Looney’s smile was like a skeleton’s. “But I’m still alive, Mike — and as long as I’m alive, they won’t give you Connor. Now, Capone might steal from me — and if I were to look at that file, I believe it would be Frank Nitti’s fine Sicilian hand I would see at work, not the pudgy fingers of Capone — but in any case, the Big Fella would never have me killed.”
“I have a strongbox of Alexander Rance’s ledgers and files — this... ” O’Sullivan hefted the manila folder, “... is just the small part of it that applies to you.”
Looney grunted a humorless laugh. “And what would you do with this strongbox of information? Trade it back to Capone and Nitti for them giving you my son?”
“That’s right.”
“If you believe that, Mike, why are you here? Why take this risk? Or have you already figured out that those records wouldn’t have been in that hotel suite if someone didn’t want you to have them.”
O’Sullivan had considered this, but had not been able to sort it out; so he had to ask, “What do you mean, old man?”

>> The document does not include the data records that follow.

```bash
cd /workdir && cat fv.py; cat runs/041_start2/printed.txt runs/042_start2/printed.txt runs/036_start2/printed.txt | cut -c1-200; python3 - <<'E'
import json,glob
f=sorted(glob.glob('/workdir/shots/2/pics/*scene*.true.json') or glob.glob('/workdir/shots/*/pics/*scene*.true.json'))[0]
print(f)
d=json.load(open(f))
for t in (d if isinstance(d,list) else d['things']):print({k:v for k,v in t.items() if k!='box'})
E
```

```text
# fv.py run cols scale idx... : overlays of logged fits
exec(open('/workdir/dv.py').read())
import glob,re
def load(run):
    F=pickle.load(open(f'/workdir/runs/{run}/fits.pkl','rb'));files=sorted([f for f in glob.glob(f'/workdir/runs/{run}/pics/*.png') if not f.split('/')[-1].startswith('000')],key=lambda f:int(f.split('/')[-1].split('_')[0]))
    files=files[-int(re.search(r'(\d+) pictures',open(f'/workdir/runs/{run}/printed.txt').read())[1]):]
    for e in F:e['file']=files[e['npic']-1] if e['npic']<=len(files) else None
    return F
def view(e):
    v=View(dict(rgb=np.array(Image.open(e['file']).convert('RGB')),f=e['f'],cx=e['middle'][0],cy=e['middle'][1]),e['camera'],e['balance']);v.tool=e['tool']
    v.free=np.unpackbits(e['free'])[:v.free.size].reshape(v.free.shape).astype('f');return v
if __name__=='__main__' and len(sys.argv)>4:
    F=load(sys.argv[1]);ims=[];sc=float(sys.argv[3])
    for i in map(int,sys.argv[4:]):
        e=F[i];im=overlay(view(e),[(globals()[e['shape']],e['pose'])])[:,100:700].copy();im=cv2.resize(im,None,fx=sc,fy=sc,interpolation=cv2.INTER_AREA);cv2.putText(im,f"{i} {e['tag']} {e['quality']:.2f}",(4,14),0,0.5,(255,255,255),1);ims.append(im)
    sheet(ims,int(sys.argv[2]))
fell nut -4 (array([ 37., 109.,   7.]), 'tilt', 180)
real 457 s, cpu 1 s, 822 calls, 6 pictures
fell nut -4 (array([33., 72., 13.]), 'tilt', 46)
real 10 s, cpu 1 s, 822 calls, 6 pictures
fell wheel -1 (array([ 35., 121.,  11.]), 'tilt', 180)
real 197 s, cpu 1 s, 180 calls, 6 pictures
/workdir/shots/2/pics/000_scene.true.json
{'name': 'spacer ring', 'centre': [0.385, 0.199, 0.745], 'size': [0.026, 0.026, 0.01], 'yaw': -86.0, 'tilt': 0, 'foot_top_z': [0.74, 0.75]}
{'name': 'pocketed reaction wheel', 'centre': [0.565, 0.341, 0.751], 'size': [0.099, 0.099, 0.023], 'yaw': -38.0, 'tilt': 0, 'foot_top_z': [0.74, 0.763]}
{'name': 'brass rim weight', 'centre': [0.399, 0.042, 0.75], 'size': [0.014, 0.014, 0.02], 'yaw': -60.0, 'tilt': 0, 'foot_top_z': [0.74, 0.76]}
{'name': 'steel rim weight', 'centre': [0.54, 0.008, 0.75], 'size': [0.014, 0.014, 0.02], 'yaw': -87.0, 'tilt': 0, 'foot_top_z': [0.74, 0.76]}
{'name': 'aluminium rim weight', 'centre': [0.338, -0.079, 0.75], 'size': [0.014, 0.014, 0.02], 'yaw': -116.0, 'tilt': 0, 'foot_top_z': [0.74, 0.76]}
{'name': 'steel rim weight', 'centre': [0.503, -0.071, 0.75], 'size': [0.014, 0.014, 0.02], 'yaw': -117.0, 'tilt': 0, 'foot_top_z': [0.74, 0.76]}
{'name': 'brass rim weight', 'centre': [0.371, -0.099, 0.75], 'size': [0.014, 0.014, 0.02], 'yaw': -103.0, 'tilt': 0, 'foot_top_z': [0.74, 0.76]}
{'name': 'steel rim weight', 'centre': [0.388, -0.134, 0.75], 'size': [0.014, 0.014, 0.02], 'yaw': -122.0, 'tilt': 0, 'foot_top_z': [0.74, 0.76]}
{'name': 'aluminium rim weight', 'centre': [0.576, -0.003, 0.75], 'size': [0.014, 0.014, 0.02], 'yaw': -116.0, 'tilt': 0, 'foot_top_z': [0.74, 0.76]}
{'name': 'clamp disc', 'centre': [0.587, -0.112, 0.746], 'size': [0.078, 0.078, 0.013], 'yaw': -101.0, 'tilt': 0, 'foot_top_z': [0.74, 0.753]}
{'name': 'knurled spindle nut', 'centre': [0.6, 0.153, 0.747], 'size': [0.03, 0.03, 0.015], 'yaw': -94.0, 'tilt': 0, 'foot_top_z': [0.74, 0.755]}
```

“I mean Frank Nitti wants Capone’s chair, but he wants it to come to him by rights of succession, not violent overthrow. Voices within the Capone organization whisper to me that Nitti has paved the way for these federal indictments dogging Capone’s heels.”
O’Sullivan tried to absorb this twisted news. “Nitti is helping the feds?”
Looney nodded. “Oh, they don’t know he is... but he is. So you do not hold the cards you think you hold, Mike.”